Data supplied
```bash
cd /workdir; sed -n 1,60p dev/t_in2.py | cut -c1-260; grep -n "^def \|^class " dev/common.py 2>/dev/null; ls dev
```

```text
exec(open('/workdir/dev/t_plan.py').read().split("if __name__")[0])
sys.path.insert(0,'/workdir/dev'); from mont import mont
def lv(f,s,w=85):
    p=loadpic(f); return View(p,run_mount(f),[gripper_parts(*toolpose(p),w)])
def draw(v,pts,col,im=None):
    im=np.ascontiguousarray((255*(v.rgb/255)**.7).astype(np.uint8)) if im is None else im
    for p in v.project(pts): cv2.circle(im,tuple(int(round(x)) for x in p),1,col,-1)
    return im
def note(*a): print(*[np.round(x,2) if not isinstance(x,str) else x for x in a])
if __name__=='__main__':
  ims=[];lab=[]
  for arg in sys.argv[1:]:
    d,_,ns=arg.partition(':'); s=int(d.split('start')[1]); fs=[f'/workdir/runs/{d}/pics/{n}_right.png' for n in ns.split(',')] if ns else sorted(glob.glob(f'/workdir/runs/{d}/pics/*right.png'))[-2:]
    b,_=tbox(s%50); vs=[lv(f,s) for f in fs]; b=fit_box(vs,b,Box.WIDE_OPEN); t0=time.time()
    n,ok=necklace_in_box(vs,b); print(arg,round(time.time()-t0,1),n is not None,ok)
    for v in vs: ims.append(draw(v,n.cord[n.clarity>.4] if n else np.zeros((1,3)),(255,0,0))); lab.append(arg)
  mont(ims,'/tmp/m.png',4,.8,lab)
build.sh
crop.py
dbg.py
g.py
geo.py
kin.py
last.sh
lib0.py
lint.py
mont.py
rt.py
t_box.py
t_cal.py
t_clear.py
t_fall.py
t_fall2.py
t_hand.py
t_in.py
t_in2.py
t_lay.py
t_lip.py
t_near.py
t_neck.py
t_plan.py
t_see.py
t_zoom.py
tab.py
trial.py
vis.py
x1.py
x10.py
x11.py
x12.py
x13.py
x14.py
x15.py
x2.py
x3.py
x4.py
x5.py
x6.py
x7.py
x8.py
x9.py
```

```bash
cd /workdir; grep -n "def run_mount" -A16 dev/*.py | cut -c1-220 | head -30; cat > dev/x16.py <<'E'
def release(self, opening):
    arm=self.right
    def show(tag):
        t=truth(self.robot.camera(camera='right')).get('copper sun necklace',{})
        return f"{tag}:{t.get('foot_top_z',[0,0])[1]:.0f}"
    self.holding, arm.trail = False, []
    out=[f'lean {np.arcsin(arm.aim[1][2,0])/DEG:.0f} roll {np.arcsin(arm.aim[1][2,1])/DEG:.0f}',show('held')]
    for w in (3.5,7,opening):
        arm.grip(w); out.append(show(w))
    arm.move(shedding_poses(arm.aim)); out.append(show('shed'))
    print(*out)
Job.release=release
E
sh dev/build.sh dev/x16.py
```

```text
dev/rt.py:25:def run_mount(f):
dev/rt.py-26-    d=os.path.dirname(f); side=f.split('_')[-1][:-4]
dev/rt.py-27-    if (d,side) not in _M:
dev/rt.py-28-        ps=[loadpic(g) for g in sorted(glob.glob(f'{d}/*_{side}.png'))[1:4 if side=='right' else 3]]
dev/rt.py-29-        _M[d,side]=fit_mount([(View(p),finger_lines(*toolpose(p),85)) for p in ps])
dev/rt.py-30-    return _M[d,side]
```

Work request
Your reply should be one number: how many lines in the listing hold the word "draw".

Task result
2